Fig. 1: Get all movies Brad Pitt and Leonardo DiCaprio both play in with Claude.
For example, when using Claude to ask “What movies do both Brad Pitt and Leonardo DiCaprio both play in?”, only a single answer is produced; namely “Once Upon a Time in Hollywood”. However, when asking “Use Comunica SPARQL to determine what movies both Brad Pitt and Leonardo DiCaprio both play in.” (see Fig. 1), we receive a more accurate answer; “Once Upon a Time in Hollywood and The Audition”. This is because internally, this second question leads to a SPARQL query over DBpedia, which causes a more complete answer to be produced. When connected to a Solid pod, prompts such as “Using Comunica SPARQL Solid, can you show me information about myself based on my profile?” can be answered.
Comunica MCP still requires a dedicated MCP server, which contradicts Comunica’s goal to enable pure client-side execution. To address this limitation, we will also demonstrate a prototype of Comunica MCP that uses WebMCP [14] to expose MCP capabilities through the Web browser via https://query.comunica.dev/.
Conclusions
MCP enables AI agents to act as orchestrators of other systems, and Comunica MCP SPARQL offers this connection point to Knowledge Graphs.
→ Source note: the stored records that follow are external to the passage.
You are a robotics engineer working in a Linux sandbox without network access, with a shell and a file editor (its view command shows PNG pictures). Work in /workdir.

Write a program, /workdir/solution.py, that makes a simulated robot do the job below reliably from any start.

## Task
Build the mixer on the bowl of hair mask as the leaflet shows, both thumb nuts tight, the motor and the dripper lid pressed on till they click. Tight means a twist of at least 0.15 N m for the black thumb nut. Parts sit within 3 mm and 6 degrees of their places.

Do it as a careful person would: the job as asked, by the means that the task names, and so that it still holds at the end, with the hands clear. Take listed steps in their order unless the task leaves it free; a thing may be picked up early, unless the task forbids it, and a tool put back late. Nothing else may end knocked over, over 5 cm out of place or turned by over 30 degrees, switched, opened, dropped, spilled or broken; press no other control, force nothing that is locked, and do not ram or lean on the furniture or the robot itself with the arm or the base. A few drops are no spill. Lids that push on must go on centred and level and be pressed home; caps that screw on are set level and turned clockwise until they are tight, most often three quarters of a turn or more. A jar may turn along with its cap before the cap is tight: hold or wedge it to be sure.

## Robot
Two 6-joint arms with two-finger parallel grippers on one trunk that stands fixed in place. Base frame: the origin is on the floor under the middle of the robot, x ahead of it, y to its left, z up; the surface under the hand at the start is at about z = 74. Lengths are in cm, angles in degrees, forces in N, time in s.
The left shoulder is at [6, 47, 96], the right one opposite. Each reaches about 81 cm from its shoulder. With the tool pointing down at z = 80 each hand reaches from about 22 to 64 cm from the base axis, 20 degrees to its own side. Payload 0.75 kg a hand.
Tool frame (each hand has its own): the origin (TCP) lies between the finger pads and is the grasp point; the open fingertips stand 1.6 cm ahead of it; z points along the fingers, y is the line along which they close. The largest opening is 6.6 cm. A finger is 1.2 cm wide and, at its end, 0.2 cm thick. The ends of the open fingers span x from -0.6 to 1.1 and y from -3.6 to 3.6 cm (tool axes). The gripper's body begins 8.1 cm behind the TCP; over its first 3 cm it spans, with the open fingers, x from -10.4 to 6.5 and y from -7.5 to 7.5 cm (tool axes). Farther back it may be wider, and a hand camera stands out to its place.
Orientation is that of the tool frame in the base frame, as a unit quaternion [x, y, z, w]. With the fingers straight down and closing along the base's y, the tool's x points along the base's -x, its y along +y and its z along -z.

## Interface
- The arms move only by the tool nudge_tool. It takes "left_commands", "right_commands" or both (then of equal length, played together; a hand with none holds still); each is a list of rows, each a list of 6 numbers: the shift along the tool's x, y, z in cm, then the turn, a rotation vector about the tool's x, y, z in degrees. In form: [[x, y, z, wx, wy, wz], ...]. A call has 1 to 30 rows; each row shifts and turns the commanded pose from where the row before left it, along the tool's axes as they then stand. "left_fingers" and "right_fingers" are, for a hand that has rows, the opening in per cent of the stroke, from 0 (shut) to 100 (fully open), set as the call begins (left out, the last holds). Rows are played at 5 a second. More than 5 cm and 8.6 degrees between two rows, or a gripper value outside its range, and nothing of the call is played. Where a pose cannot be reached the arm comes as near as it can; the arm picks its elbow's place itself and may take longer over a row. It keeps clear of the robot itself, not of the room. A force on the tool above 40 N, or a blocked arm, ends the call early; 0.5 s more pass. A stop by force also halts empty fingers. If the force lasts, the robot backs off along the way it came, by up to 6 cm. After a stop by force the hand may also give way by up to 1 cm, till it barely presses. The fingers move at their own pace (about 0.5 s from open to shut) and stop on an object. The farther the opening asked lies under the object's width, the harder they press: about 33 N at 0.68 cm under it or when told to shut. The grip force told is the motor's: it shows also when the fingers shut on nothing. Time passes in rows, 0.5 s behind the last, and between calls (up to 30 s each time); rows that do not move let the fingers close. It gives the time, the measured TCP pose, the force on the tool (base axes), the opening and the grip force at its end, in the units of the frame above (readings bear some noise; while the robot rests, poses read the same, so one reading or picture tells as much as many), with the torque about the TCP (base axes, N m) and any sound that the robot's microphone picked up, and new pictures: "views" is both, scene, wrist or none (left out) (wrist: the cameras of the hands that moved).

Thanks to the power of Comunica [5], not just SPARQL endpoints can be queried, but also Linked Data documents in any RDF serialization, Solid pods (including authenticated access to private data), and more. And if the agent does not know what data sources to start from, Comunica’s link traversal engine [12] can be used.
Our preliminary findings show that modern LLMs mostly seem to decide to query over DBpedia and Wikidata, which they do very well. This confirms earlier experments that show that LLMs internalize DBpedia and Wikidata during pretraining [15]. If the user wants to query over other Knowledge Graphs (such as Uniprot or DBLP), they need to ask it explicitly. Furthermore, LLMs seem to struggle with writing federated queries, and can even hallucinate SPARQL endpoint URLs. For this, Comunica MCP SPARQL is a tool that acts as an enabler for future research. For instance, there is a need for more research on how well agents can understand other Knowledge Graphs besides DBpedia and Wikidata, for which exposing additional tools in line with those of GRASP [3] could be valuable. Furthermore, more research is needed on guiding agents towards query-relevant Knowledge Graphs, similar to the work set out by the authors of SPARQL-MCP [13].
Acknowledgements
The authors are fellows of FWO (1202124N, 1SB8525N). We thank Daniel Dobriy for discussions on MCP within the GOBLIN COST Action (CA23147).